Tag Archives: polar vortex

4 Things You Didn’t Know about Why it’s So Darn Cold!

The U.S. is currently experiencing a bout of cold weather in several regions, raising the question: are we in for another polar vortex winter like the bone-chiller we had last year? And if so, why? Here are four things you might not know about the current extreme cold weather streak in the U.S.

The current cold weather isn’t quite another polar vortex in the U.S. – yet. 

The polar vortex is a region of Arctic air that rotates around the North Pole in the Northern Hemisphere, trapping and containing the frigid air in its circulation. Every now and then, parts of the rotating pocket of cold air break off into smaller pockets that mobilize southward into regions like North America, bringing with them below-normal temperatures and stormy conditions.

Figure 1: General image of the Polar Vortex. Source: Accuweather.

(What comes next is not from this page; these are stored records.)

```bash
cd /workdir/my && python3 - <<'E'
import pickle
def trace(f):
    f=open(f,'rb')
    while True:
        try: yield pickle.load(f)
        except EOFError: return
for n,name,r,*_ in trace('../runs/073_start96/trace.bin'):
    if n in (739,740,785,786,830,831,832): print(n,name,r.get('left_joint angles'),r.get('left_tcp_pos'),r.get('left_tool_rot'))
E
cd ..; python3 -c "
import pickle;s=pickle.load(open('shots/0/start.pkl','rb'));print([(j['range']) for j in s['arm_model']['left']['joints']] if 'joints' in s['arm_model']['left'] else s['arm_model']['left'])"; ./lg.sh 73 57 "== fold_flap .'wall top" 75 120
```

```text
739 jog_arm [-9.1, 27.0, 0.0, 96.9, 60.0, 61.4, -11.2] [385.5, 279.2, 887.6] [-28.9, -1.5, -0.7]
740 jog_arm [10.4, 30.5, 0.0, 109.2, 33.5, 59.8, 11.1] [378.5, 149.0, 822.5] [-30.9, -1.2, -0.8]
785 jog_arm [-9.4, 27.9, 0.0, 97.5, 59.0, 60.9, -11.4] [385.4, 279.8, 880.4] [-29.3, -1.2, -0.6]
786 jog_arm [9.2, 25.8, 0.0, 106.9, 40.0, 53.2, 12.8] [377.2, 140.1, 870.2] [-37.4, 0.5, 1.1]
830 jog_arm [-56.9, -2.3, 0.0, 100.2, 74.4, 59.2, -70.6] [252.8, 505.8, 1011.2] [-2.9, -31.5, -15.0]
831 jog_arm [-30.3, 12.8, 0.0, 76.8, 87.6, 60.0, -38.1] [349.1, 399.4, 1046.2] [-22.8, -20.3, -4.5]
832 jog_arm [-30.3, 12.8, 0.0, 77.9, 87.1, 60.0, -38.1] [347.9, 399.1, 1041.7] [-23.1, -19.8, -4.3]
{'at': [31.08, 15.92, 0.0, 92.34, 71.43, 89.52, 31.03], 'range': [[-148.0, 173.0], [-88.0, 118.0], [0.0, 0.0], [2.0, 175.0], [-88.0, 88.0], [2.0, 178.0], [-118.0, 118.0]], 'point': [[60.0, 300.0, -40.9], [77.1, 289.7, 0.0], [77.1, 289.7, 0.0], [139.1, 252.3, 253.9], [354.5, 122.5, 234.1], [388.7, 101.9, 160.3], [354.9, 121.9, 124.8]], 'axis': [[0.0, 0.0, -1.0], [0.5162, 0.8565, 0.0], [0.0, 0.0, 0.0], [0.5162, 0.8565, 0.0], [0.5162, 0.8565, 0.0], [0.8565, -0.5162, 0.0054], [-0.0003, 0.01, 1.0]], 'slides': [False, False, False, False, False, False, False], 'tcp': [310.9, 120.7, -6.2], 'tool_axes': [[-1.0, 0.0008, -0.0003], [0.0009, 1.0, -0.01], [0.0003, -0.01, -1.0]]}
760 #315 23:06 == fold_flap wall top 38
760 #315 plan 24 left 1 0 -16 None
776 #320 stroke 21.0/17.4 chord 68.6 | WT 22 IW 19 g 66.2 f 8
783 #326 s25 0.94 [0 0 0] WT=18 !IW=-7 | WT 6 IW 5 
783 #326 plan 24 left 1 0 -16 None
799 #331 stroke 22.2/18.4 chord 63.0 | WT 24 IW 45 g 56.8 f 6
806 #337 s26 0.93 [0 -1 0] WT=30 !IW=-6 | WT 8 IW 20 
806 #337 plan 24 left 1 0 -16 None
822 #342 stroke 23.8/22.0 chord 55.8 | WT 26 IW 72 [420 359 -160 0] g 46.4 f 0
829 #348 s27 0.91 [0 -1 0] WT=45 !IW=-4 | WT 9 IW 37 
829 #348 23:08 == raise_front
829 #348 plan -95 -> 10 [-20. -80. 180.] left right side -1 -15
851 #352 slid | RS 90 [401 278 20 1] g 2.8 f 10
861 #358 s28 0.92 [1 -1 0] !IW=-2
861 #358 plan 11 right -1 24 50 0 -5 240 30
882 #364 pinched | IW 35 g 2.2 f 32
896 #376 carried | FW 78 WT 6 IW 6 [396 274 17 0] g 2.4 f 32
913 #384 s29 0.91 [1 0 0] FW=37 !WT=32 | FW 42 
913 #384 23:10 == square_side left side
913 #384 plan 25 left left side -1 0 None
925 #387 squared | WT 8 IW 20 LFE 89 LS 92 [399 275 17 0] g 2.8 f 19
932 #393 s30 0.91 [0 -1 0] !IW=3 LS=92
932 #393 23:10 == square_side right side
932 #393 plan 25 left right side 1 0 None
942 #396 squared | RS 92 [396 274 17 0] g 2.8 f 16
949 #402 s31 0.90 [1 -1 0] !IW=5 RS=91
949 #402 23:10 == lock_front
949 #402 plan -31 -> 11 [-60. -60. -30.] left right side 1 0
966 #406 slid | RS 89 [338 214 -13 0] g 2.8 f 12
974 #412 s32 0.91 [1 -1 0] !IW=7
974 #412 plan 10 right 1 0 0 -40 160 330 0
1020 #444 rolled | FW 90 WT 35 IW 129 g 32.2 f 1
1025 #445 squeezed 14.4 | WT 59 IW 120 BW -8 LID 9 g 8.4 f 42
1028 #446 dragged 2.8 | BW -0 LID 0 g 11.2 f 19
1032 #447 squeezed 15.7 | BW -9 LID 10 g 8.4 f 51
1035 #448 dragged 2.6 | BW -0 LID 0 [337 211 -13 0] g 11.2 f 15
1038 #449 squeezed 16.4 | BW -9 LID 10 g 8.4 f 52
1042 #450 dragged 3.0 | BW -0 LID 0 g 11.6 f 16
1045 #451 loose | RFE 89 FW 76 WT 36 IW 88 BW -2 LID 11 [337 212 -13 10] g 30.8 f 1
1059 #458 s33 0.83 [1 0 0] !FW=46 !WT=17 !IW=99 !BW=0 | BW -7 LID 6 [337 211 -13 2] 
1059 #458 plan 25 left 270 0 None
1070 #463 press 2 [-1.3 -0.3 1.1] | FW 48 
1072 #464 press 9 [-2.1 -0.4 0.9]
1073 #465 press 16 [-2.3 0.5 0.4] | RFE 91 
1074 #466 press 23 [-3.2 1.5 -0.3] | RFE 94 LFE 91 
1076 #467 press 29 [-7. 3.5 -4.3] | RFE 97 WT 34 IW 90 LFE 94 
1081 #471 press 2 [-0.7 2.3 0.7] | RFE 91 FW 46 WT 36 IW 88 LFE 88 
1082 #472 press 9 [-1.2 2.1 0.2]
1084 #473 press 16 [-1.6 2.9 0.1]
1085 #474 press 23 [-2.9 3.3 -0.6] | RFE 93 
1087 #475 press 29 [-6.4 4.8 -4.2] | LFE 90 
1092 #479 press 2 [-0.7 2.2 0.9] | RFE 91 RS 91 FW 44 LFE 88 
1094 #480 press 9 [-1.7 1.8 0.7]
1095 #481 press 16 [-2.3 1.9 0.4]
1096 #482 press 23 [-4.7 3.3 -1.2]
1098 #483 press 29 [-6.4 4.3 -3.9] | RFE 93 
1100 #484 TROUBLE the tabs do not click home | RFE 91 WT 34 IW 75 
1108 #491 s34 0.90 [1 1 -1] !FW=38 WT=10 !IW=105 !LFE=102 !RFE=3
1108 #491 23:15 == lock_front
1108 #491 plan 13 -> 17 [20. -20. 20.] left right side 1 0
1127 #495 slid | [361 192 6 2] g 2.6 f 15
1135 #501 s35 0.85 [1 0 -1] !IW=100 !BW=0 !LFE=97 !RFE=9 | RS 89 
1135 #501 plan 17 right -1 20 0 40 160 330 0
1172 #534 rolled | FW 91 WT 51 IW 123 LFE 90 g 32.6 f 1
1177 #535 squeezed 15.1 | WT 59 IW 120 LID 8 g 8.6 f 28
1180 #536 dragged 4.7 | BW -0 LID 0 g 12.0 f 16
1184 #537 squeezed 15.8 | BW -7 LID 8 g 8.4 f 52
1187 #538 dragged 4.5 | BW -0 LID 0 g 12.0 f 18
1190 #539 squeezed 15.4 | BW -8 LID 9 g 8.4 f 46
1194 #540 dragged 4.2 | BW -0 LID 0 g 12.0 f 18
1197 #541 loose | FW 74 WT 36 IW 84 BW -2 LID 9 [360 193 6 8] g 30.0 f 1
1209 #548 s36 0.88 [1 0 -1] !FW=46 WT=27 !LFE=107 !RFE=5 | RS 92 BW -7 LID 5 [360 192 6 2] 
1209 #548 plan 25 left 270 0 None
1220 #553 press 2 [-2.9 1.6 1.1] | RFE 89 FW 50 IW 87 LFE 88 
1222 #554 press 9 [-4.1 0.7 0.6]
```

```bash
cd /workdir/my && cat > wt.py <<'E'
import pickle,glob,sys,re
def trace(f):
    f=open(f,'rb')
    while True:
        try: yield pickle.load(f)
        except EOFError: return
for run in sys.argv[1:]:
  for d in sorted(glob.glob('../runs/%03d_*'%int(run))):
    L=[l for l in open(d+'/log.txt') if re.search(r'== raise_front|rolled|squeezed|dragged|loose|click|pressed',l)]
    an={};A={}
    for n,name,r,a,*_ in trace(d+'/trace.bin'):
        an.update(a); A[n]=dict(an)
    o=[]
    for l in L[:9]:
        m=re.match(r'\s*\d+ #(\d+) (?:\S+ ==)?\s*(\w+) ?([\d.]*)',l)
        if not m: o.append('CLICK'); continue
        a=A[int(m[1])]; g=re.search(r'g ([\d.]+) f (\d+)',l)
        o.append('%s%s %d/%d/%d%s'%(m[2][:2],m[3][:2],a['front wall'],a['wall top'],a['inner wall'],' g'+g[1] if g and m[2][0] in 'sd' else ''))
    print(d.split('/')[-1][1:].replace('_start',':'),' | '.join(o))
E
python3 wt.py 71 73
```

As of now, the U.S. is not experiencing full-blown polar vortex effects; only part of the big Arctic air pocket has been displaced into the U.S., so it is more accurate to say that the country is experiencing an outbreak of Arctic air. Last year, most of the U.S. experienced exceptionally cold and snowy conditions, particularly east of the Rockies, as a result of the polar vortex. Early seasonal outlooks for this winter have indicated that this type of severe weather pattern is unlikely to repeat, though one cannot rule out more Arctic outbreaks like this one.

You can blame Super Typhoon Nuri in Japan.

Many of the world’s largep-scale climate systems and atmospheric patterns are interconnected. You may not know it, but Super Typhoon Nuri, which impacted Japan earlier this month as one of 2014’s strongest tropical cyclones, has played a key role influencing this recent cold air outbreak. Cold air from the polar vortex is separated from warm air by what’s called the polar jet stream; depending on atmospheric conditions, this jet stream can look flat or wavy. Big storms, like Nuri, can alter the jet stream’s shape, pushing parts further north (creating a “ridge”) or south (creating a “trough”) than normal.

Figure 2: Example of a jet stream’s ridges and troughs. Source: Skeptical Science

In Nuri’s case, remnants of the storm pushed part of the polar jet stream north over Alaska, creating a strong ridge. This in turn caused a deep trough to develop over much of the central U.S., making way for Arctic air associated with the polar vortex to flow into the lower 48. It is common for storms to affect the jet stream’s shape, but because Nuri was so intense, it influenced the jet stream enough to trigger a prolonged period of unseasonably chilly weather from North Dakota to New York.

Climate change could have something to do with it. 

Our climate is changing, but there are differing views on how climate change affects the polar vortex. Some posit that a warming climate may lead to more frequent cold air outbreaks due to increased sea ice melting. This would allow more energy to move into the atmosphere and weaken the jet streams, thereby increasing the likelihood of cold Arctic air escaping southward into regions like North America and Europe.

©iStock.com/SeppFriedhuber

Other scientists argue that cold air outbreaks are common and part of the natural variation of the climate. They also suggest that it is extremely hard to link a massive, long-term shift in climate (for example, global warming) to individual weather events. It’s also worth noting that the U.S. takes up less than 3 percent of the Earth’s surface, so even though this region is experiencing cold air outbreaks, there are other parts of the world experiencing record heat at the same time.

Other parts of the country could be in for abnormal weather due to El Niño.

Also affecting this winter’s temperatures is the weak central El Niño being forecast; this series of climatic changes happens when the tropical Pacific Ocean, particularly the central and eastern regions, becomes warmer than average. As the ocean gets warmer with respect to its average temperature, the stronger the El Niño signal. El Niño often results in changes to precipitation and temperature patterns throughout the world, including North America, and especially in the winter.

The most common impact is wetter-than-average conditions along the Gulf Coast, warmer-than-average conditions in the Northern Rockies and Pacific Northwest, drier-than-average conditions in the Ohio Valley, and, to a lesser extent, wetter-than-average conditions in California and the southwestern U.S. The weak El Niño forecast means that these impacts are possible, but not likely to be extreme.